Siendo las 2:30 de la mañana –o madrugada, o
noche, o como lo quiera llamar el ilustre lector- me declaro adicto a escribir
de madrugada. Si le diera vueltas al asunto no encontraría una razón lo
suficientemente coherente para explicar porque la oscuridad, la soledad y el
escalofriante silencio inspiran a mis dedos, y a mi mente, a fantasear
historias que tal vez no me pertenezcan.
Tal vez sea porque se puede fumar mejor, o porque trato de descargar el
estrés del día anterior divagando en vidas que parecen ser mías pero que,
insisto, no lo son. O no lo sé.
Las manías son un poco de nosotros. Un poco de
aquello que queremos ser, o que, en una mejor, o peor, versión de nosotros, deberíamos ser. Nos introducen en actividades que no planeamos
desde el principio. Se apoderan de nuestro ser obligándonos a actuar conforme
sus exigencias. Entonces no volvemos a
ser dueños de la situación. Somos un poco las victimas de sus consecuencias.
Pero no todas las manías tienen la
peculiaridad de ser tan caprichosas pretendiendo exteriorizarse en público a
cada instante.
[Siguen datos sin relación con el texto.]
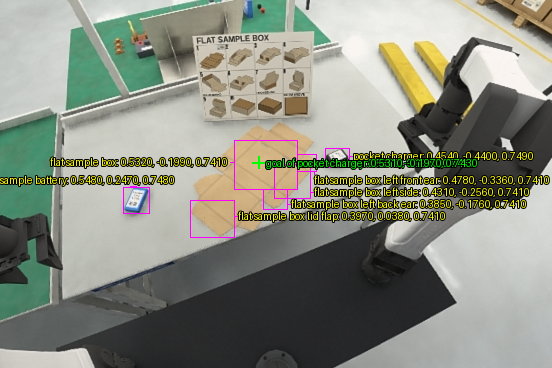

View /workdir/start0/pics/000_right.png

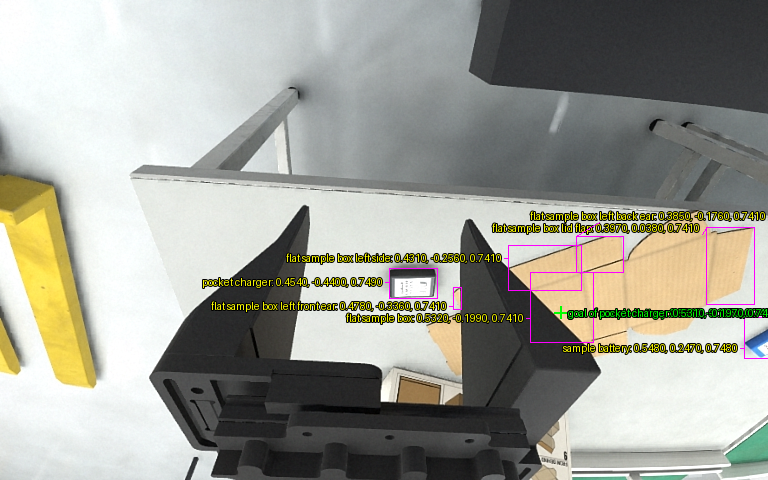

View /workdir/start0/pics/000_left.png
Como las mías, existen aquellas que se sienten libres cuando
nadie está presente. En el terreno de lo oculto se mueven mejor. No por temor a
avergonzarnos –las manías no creen en estados de ánimos- sino porque sólo en la
soledad se manejan con libertad, con fuerza, y sin obstáculos. Como yo que
escribo más rápido –y no se si mejor, ese es otro punto- cuando me siento
completamente solo, cuando veo que no hay moros en la costa, cuando todo el
mundo está durmiendo, cuando sé que nadie se atreverá a interrumpirme con una
llamada telefónica, el anuncio del desayuno o la típica pregunta del ‘¿qué
estás escribiendo?’. Una vez que sé que todos estos obstáculos han sido
vencidos puedo prender la computadora, sacar un cigarrillo, y dedicarme a la
literatura –o algo muy parecido-.
Este estado no se da, por ejemplo, cuando
estoy leyendo. De pequeño, doce o trece
años, cuando empezaba a devorar esas primeras novelas que uno, al igual que el
primer amor, nunca olvida, tuve que obligarme a aprender a concentrarme en lo
que leía porque en casa, mamá y mis hermanas la llenaban con música o llamadas
de atención. En el autobús rumbo a la
escuela, aprovechaba para leer otro poco. Tarea realmente complicada ya que en
los autobuses en Perú no se acostumbra a leer porque tienes que lidiar con la
bulla de la ciudad, del mismo carro, de los pasajeros, de los vendedores
ambulantes, de la música a todo volumen y de uno que otro cantante espontáneo
que alza la voz más de la cuenta porque el chofer de la unidad se niega a bajar
el volumen de su radio para que éste cante con comodidad. Gracias a estas
dificultades aprendí a introducirme en la historia de turno con la facilidad
con que una contorsionista del ‘Circo
del Sol’ estira las piernas hacia las estrellas.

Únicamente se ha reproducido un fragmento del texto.